《39》
【第4クォーター:星44―57月】
「いい加減に、しつこいっての……!」
「まだまだ……!」
インターバルを挟んで始まった運命の最終クォーターは一進一退の攻防が続いていた。
ここまで、第3クォーターから激化した智花とひよりのエース対決は一時休戦とばかりに封印され、〝シューティング・スターズ〟と〝ムーン・ドリップス〟は互いにチームの連携力で勝負していた。

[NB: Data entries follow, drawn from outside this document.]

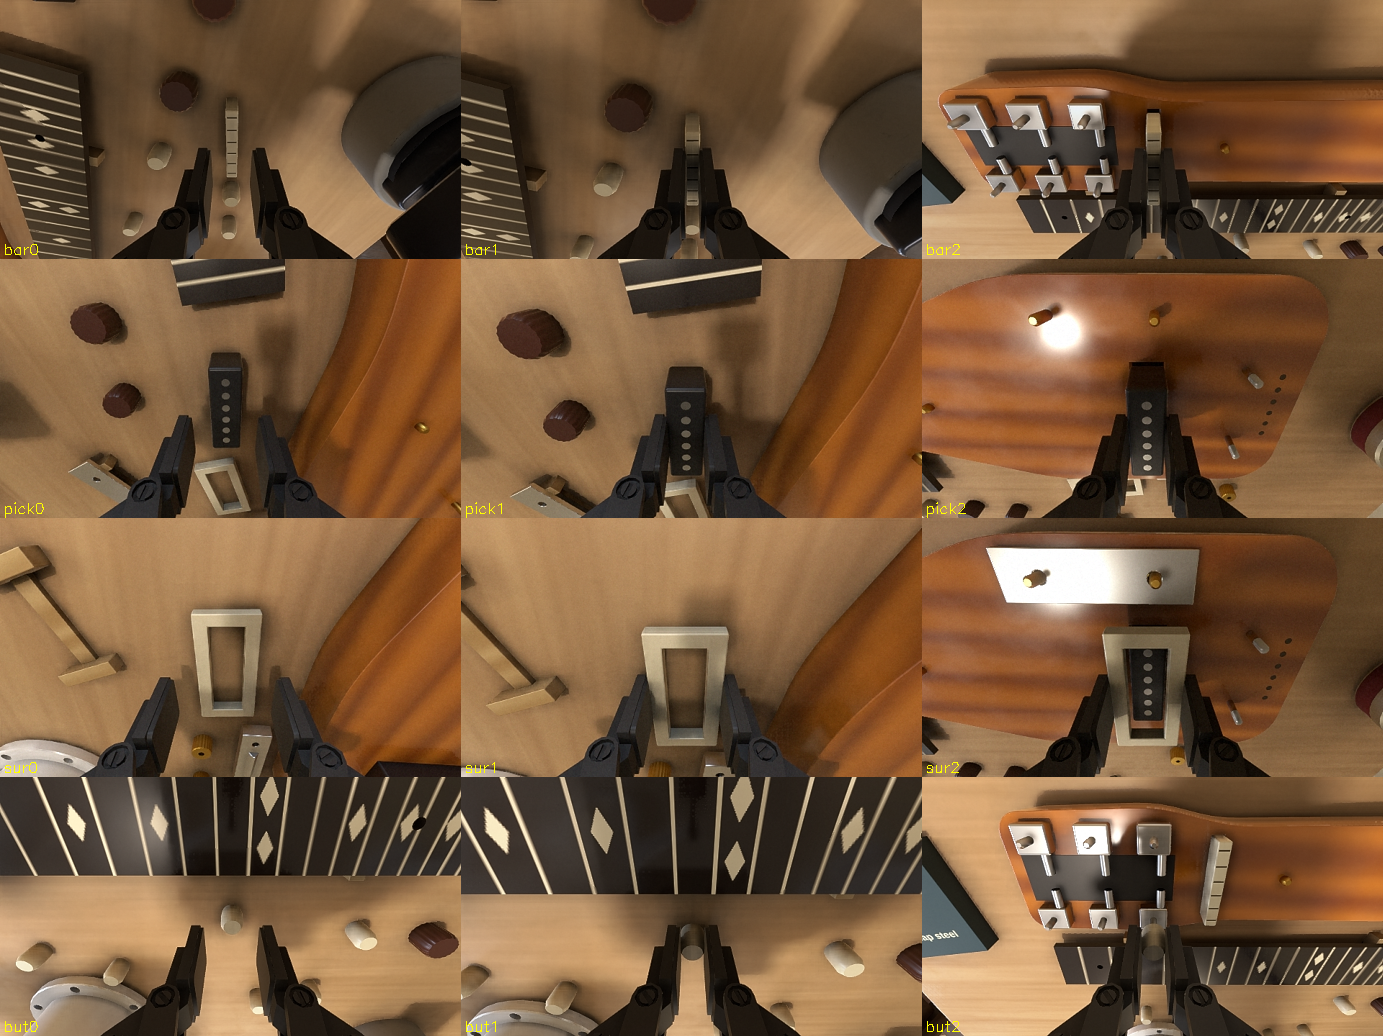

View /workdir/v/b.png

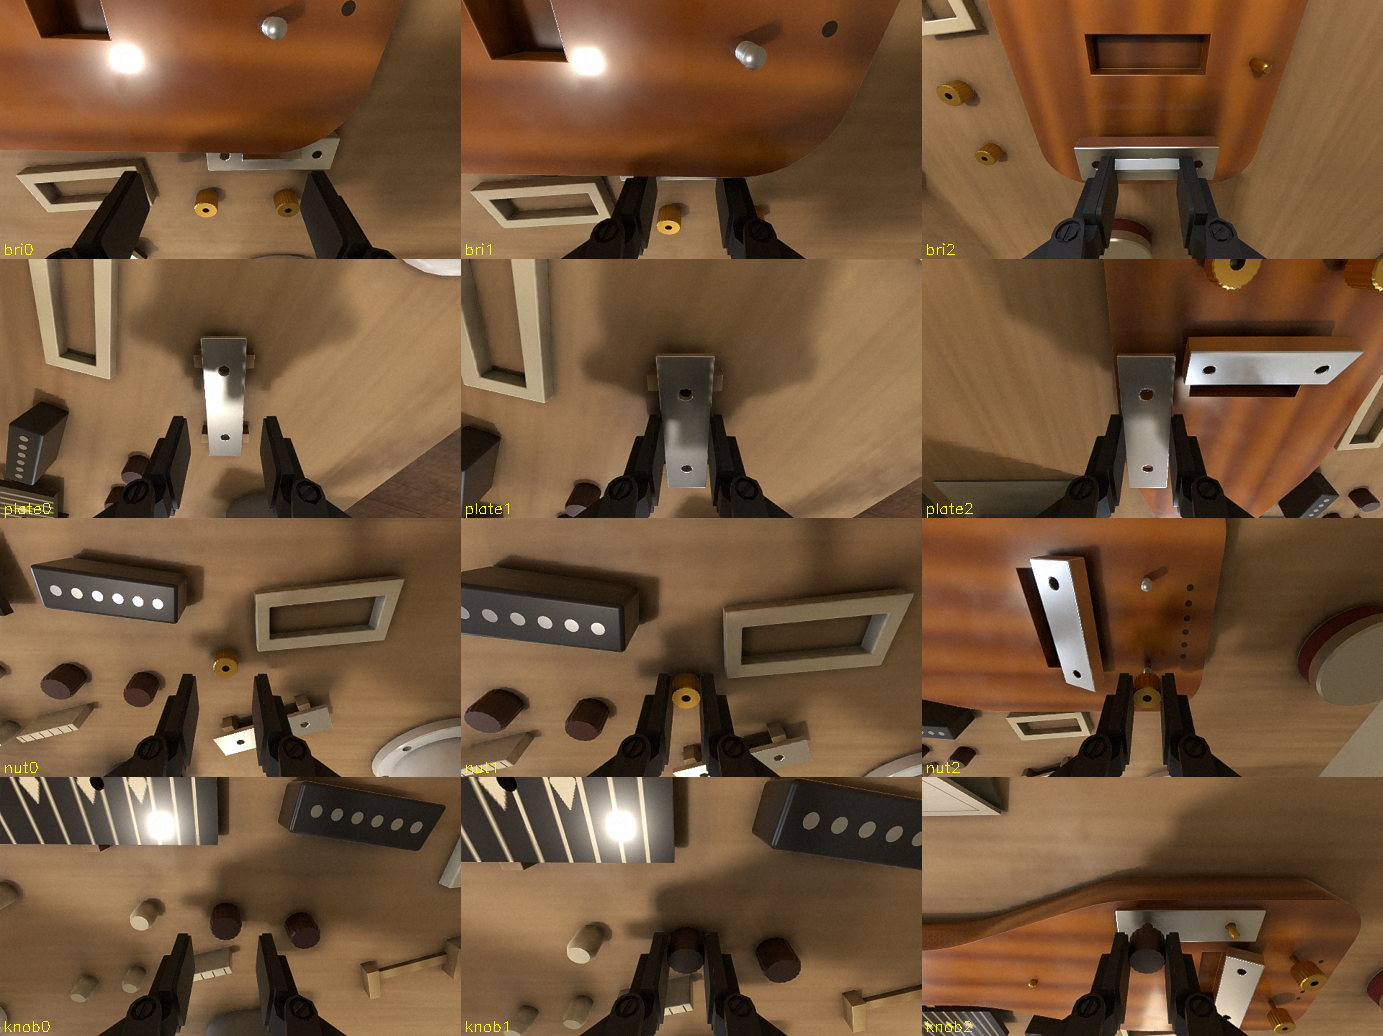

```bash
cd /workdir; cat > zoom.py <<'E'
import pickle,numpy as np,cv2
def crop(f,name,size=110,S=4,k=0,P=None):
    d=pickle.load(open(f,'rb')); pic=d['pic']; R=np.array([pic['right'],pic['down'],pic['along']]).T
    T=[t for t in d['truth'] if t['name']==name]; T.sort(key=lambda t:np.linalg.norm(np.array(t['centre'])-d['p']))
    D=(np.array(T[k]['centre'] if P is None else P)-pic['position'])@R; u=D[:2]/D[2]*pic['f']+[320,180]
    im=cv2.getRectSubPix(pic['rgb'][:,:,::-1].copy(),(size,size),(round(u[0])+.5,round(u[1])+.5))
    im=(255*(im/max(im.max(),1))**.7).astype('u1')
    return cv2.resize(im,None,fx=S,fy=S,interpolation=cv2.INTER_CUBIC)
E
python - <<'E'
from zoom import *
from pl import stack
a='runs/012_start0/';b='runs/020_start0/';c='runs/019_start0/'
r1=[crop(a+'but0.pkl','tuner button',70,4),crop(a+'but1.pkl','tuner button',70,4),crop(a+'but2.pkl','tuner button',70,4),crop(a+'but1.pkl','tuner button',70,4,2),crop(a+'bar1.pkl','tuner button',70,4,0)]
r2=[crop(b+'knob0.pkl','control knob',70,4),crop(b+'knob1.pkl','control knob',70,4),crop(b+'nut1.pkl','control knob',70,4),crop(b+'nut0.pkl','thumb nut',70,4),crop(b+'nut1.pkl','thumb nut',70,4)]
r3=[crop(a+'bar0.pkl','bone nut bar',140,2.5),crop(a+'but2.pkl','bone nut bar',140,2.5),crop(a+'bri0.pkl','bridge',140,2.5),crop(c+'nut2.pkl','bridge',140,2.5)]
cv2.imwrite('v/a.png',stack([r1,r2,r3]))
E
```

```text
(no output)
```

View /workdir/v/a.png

〝ムーン・ドリップス〟が15点差に広げれば、〝シューティング・スターズ〟はすぐさま13点差に戻す。その繰り返しが続いている。点差が縮まらない。互いにエースを使わずとも攻撃のバリエーションは豊富であり、そのため攻撃の芽を互いに摘み取ることが出来ないでいた。
13点差か……。
時間が経つにつれ、点差が重たく圧し掛かってくる。単純に考えても、2点シュートを7本決めないと逆転出来ない計算。しかもそれは、〝相手の攻撃を全部防いで〟という条件が伴う。時計を見る。残り3分47秒。
何とかここで相手の攻撃を防ぐことが出来れば―。
「あ……!?」
「かなえサン!?」
莉央のパスをかなえが取り損ねる。試合も終盤、両チームの選手共に体力の消耗が見て取れるが、特にかなえと真由は疲労の色が濃かった。開始直後からコートを縦横無尽に駆けていた2人。その運動量は他のメンバーの比ではない。加えて、2人共相手のエースを止めるべくマークについていたこともあってか、相当の負荷がかかっていたはずだ。ボールを受け損ねたかなえは元より、真由に至っては完全に足が止まっていた。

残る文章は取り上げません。